Now people are going to say that there is fair pharmacare to help them, but to qualify you need to spend between $2,000 to $10,000 on your meds before that kicks in. How do we spend that when we are having to choose between meds or food?

Don’t even get me started on the lack of medical care. All these clinics the province is opening is ridiculous. First you have to find one that is not “at capacity” and then, when you do, the waiting time is usually about three to four hours long. Seniors can’t sit there that long.

I think it is about time for the government to step up and help.

It burns my butt that drug addicts get free housing, are fed and now get free drugs. How is that helpful in getting them drug free? It’s not. As a senior I just want to sit down and cry.

Colleen White

There is true bliss just 50 miles up

Writing of ”slipping the surly bonds of earth,” Robert Service may not have seen in his mind’s eye that people would actually do that.

With Jeff Bezos and Richard Branson lifting themselves and others to “swing in the sunlit silence,” it is a wonder why anyone would want to return from the bliss and pure joy of seeing your blue-green home from aloft.

Yet reality of chaos, mayhem and grief with which one must contend, raises the question, why can’t we achieve on Earth as it is from 50 miles up?

Steve Hoffman

Faith in humanity revived by Peter and Karen

In these trying and troubled times, we experienced an event of extreme kindness that restored our faith in humanity on Saturday.

After biking from James Bay to Oak Bay Marina, we got a flat tire on one of our bikes while in the parking lot. Peter and Karen instantly got out of their car and offered to help.

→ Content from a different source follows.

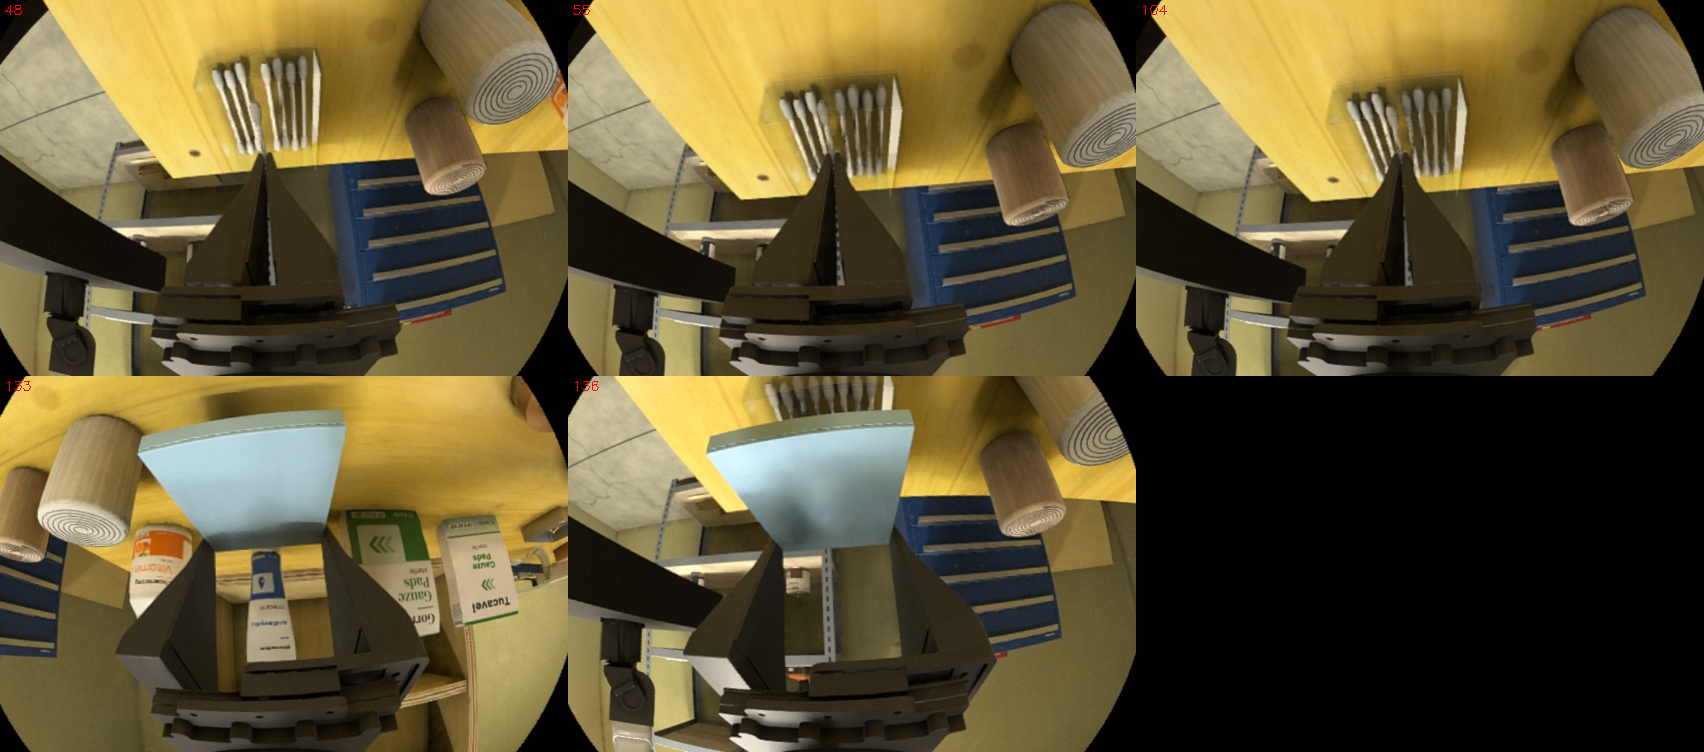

Discovering that we needed a new tube, they offered to drive and pick one up, (they picked up two for us), returned and then installed the tube, and then declined our offer to pay saying they were just paying it forward.

Thank you Peter and Karen, your kindness touched our hearts deeply and inspires us to help others as you helped us.

John Woodruffe
James Bay

Information needed on our safety

Minister Adrian Dix and Dr. Bonnie Henry, where did you go?

Clarity and guidance are sorely needed as our full vaccination rates do not seem adequate protection in the face of new variant threats.

Where are we exactly with vaccination rates? How safe are we in British Columbia with so much cross-border opening?

Please don’t leave us to find information from the B.C. Centre for Disease Control online. Not everyone has that option and we cannot ask questions.

Connie Bortnick

Putting people first? Ask the medical orphans

At about 9:30 a.m., two medical clinics on the Saanich Peninsula were at capacity and the third one was closed. The only place left for us “medical orphans” is the Saanich Peninsula Hospital emergency ward.

About 18 per cent, or 900,000 people in B.C., have no access to primary health care. At the same time, our tax dollars are made available for industry, in the form of tax breaks, subsidies, loan guarantees and grants.

People without a family doctor are a symptom of a failure on the part of government to put people first.